労働協約・労働契約との関係

就業規則と労働協約、労働契約の優先関係

労働協約は就業規則に優先します。(労働基準法92条)

就業規則は使用者が一方的に作成するのに対し、労働協約は使用者と労働組合が対等の立場で取り決めたものだからです。

就業規則で定める基準に達しない労働契約は、その部分については無効となります。
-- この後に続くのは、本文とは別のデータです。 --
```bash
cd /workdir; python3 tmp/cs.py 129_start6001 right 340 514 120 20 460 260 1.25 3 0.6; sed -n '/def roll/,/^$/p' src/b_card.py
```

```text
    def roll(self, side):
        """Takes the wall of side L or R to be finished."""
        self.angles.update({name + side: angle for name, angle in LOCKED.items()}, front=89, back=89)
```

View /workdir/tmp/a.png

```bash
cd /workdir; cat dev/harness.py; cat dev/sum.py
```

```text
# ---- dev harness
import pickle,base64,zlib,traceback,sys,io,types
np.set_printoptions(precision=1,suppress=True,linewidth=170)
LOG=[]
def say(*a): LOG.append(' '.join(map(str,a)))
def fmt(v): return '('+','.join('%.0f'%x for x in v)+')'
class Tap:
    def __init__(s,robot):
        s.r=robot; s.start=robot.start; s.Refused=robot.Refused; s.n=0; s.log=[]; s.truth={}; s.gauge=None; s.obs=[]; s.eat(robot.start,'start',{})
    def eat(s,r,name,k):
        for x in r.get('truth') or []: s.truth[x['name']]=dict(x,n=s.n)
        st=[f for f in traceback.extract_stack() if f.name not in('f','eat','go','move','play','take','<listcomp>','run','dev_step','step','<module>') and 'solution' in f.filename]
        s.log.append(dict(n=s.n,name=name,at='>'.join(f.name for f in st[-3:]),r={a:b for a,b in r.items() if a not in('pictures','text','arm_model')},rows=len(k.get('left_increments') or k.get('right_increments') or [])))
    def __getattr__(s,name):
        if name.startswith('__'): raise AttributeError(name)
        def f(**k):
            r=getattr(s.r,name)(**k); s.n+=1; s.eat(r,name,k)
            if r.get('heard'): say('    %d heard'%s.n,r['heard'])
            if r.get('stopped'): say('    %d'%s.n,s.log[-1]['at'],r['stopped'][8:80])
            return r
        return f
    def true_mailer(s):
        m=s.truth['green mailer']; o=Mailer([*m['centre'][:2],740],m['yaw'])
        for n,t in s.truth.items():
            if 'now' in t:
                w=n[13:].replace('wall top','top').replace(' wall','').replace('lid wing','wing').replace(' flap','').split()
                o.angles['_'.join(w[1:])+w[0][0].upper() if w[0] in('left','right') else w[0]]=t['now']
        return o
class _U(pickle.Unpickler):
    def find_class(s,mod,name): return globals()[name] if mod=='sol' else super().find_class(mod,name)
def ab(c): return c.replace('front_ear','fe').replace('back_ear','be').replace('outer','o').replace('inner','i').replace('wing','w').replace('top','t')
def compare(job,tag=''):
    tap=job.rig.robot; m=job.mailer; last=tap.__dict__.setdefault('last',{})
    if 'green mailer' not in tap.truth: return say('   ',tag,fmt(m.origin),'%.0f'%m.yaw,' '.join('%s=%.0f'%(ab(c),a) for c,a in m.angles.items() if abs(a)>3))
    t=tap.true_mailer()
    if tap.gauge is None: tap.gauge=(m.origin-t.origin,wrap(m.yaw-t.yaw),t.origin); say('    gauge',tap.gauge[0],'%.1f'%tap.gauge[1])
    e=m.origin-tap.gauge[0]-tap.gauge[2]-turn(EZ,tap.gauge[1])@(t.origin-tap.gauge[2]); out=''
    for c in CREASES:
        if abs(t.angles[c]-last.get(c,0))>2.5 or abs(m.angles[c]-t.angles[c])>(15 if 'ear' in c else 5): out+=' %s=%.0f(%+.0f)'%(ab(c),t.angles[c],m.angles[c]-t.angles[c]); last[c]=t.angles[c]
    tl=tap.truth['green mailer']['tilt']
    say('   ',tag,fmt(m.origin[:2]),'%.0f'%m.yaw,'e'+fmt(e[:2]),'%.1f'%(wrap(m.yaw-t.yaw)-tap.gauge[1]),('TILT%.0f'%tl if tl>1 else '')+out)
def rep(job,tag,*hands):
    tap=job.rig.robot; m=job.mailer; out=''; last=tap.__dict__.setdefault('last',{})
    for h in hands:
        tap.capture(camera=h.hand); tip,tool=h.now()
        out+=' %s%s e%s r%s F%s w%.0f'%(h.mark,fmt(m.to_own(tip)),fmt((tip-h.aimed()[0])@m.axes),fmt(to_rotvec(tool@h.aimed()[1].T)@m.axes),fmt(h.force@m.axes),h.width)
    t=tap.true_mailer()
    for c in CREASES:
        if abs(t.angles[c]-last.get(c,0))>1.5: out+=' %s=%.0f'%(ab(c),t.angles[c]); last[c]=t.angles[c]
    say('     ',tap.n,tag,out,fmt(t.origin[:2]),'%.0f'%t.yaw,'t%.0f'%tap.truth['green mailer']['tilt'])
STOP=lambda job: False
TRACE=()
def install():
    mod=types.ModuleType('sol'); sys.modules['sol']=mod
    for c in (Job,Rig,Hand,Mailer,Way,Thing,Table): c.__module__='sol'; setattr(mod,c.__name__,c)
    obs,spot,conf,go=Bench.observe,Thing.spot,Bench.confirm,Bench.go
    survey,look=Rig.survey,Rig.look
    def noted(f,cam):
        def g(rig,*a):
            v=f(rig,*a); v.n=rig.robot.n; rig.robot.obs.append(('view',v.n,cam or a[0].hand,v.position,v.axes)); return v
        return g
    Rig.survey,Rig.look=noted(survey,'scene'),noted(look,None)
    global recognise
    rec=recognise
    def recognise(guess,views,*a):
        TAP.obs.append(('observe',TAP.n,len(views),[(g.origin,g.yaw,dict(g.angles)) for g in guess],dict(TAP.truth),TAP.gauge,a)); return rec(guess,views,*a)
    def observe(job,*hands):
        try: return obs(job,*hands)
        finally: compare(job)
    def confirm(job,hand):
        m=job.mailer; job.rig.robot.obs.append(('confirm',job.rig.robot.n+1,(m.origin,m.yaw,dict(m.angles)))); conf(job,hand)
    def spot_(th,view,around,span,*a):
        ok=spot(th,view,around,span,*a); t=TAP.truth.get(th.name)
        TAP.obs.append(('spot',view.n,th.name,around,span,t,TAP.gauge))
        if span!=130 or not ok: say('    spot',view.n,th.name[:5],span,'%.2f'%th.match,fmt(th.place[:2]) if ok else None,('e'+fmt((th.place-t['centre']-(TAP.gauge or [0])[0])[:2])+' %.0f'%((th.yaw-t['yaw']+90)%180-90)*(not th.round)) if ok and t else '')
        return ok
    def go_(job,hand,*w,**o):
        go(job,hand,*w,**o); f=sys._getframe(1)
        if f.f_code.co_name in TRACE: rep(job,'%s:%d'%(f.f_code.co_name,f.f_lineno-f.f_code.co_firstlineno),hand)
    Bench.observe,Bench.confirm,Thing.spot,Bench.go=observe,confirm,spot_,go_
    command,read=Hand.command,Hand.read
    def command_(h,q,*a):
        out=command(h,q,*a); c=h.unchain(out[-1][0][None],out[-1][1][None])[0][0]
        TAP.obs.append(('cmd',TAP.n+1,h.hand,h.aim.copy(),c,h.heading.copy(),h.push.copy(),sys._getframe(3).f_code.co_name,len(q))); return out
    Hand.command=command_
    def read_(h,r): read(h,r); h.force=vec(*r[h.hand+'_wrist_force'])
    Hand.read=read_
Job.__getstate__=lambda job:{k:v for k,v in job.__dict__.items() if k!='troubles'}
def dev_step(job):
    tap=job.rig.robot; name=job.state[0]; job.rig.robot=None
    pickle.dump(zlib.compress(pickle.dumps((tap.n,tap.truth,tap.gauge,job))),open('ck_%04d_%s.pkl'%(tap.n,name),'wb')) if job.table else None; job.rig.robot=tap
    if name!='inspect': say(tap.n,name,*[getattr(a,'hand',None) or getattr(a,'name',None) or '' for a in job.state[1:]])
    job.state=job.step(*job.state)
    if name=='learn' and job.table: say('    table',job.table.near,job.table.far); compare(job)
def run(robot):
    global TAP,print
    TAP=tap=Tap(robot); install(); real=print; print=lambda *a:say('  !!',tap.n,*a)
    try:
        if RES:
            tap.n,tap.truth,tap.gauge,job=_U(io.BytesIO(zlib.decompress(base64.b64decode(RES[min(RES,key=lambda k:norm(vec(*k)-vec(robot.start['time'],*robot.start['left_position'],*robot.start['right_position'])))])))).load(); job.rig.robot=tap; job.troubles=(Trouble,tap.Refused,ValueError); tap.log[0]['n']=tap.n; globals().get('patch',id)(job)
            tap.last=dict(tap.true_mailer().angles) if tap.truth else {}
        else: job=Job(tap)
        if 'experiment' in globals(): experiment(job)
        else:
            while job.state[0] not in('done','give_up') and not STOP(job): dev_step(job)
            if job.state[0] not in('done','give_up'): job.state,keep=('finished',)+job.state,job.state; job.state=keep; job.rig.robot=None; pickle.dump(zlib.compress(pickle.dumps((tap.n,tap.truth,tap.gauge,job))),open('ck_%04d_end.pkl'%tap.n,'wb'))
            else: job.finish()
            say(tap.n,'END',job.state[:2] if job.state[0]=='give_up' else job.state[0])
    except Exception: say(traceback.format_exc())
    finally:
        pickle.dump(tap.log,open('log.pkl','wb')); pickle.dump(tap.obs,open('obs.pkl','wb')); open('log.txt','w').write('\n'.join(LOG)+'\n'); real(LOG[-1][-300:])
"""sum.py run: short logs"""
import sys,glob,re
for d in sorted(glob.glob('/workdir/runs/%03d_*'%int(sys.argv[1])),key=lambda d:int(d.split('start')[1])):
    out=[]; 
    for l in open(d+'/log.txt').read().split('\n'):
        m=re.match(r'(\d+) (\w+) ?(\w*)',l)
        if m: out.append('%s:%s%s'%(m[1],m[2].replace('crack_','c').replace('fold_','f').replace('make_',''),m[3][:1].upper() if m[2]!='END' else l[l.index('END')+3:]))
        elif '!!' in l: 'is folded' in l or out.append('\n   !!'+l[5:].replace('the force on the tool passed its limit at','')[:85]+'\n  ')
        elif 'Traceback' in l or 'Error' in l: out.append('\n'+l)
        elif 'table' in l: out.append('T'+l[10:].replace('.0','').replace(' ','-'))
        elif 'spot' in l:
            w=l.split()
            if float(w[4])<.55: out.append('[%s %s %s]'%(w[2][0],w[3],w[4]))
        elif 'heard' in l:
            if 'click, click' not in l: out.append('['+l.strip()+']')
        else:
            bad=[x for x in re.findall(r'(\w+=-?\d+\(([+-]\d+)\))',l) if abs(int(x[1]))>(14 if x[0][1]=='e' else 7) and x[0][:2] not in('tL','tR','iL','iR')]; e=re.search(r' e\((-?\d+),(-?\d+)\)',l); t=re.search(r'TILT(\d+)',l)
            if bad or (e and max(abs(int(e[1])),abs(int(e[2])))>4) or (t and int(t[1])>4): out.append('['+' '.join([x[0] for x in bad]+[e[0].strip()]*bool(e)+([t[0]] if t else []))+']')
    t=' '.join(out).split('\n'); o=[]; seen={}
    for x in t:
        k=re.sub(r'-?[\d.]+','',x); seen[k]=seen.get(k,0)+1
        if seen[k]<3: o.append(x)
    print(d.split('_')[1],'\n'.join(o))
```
(労働基準法93条)

この場合において、無効となった部分は、就業規則で定める基準にとってかわります。

労働基準法92条は、就業規則の労働条件基準が労働契約で定める労働条件を上回るときだけに適用されますので、就業規則の基準以上の労働条件を定める労働契約は、その部分についてはそのまま有効です。

例えば、就業規則ではパートの賃金を時給1,000円としておきながら、個別に締結した労働契約書や労働条件通知書では時給900円としていた場合、たとえそのパートタイマーが時給900円で合意していたとしても、就業規則によって時給1,000円の契約を締結したことになります。

逆に、就業規則では時給1,000円としたが、個々の労働契約書では時給1,100円とした場合では、この契約内容が「就業規則で定める基準」に達しているので、1,100円の合意は有効だといえます。

猪高学園事件 名古屋地裁 昭和58.5.23

周知義務を定めた労基法106条1項は、単なる取締規定というべきではなく、必ずしも同条1項所定の周知方法がとられることまでは要しないが、少なくとも労働者がこれを知ろうと思えば知りうるような状況におかれていることが就業規則の効力要件である。

光洋精工事件 徳島地裁 昭和45.3.31

試用期間を2か月と定める就業規則がある場合、この定めは労基法93条の労働条件に含まれ、試用期間を1年とする労働契約はこの労働条件より不利なものであるから、2か月を超える部分は無効である。

中村学園事件 福岡地裁 昭和46.8.3

私立大学教授の定年につき、就業規則上の定めより有利な特約がなされている場合、就業規則の変更は、右特約の効力に影響を及ぼさない。